The Continental Defence S&T Investment will focus on the following priorities:
- Polar over-the-horizon-radar technology to significantly expand NORAD’s awareness of objects entering Canadian airspace from the north.
- Hypersonic and advanced cruise missile defence, including technologies for early detection and tracking of these threats, as well as potential options to defend against these threats to North America.
- Novel and resilient space systems in low earth orbit (LEO), including state-of-the-art space-based surveillance and novel satellite communication capabilities.

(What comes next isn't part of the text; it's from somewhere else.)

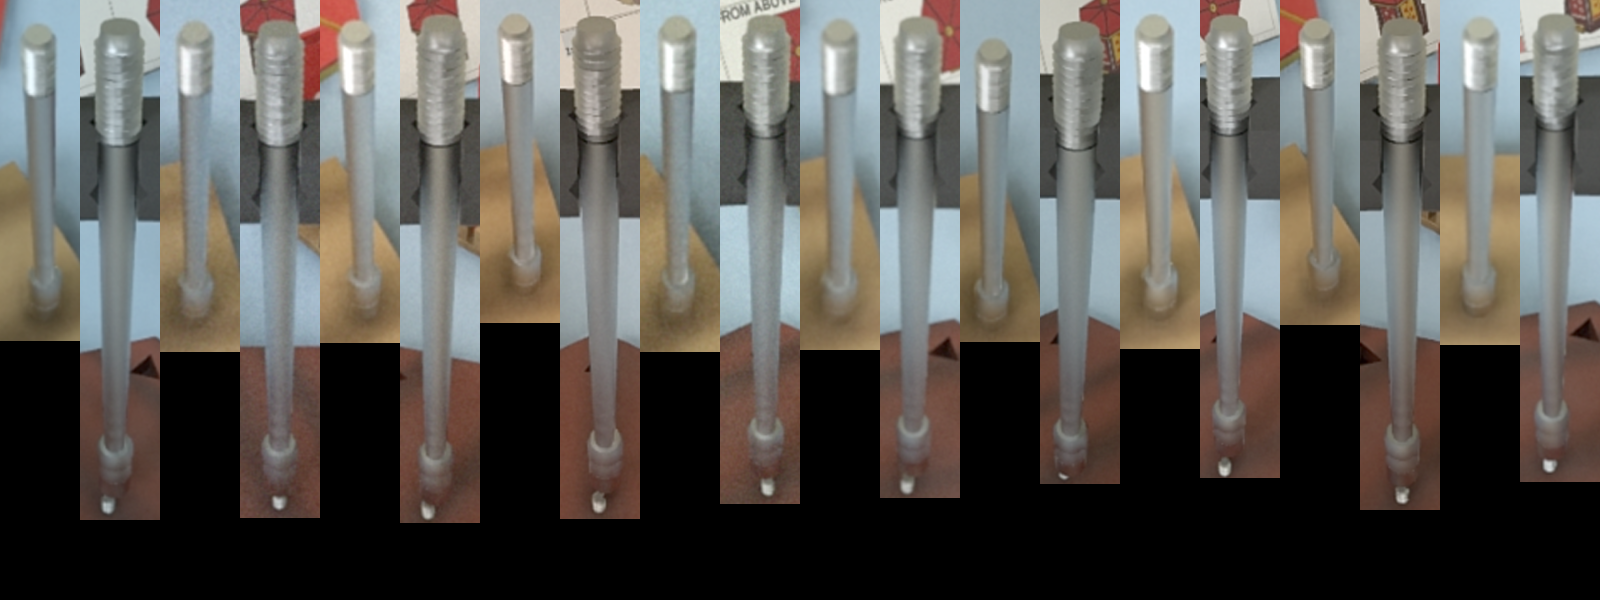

- Autonomy and counter-autonomy to allow increased use of semi-autonomous technologies, including air-launched effects, pilot-optional aircraft and new human-machine interfaces, as well as technologies to detect and defend against adversarial uncrewed aerial vehicles (UAVs).
- Undersea surveillance, including sensors on long-endurance autonomous underwater vehicles to protect Canada’s coastlines as well as other new technologies to monitor Canada’s undersea approaches on the Atlantic and Pacific coasts and in the Arctic.
- Cyber and artificial intelligence (AI) technologies to create a rapid and decisive information advantage, maintain situational awareness in cyberspace, and to defend against cyber threats to our military systems.
- Quantum technologies to help Canada explore how select quantum-enabled disruptive technologies will enhance, and possibly create game-changing options in the context of NORAD modernization and continental defence.
- Cloud-enabled C4ISR to help Canada acquire a modernized, resilient, robust, adaptive and affordable Command, Control, Communications, Computers (C4) Intelligence, Surveillance and Reconnaissance (ISR) systems-of-systems that are effective in full spectrum operations and will deliver all-domain awareness for NORAD.
- Enabling defence research and development (R&D) in the Arctic to investigate the military implications of climate change, enhance R&D infrastructure in the North and support Canadian Armed Forces operations in the Arctic.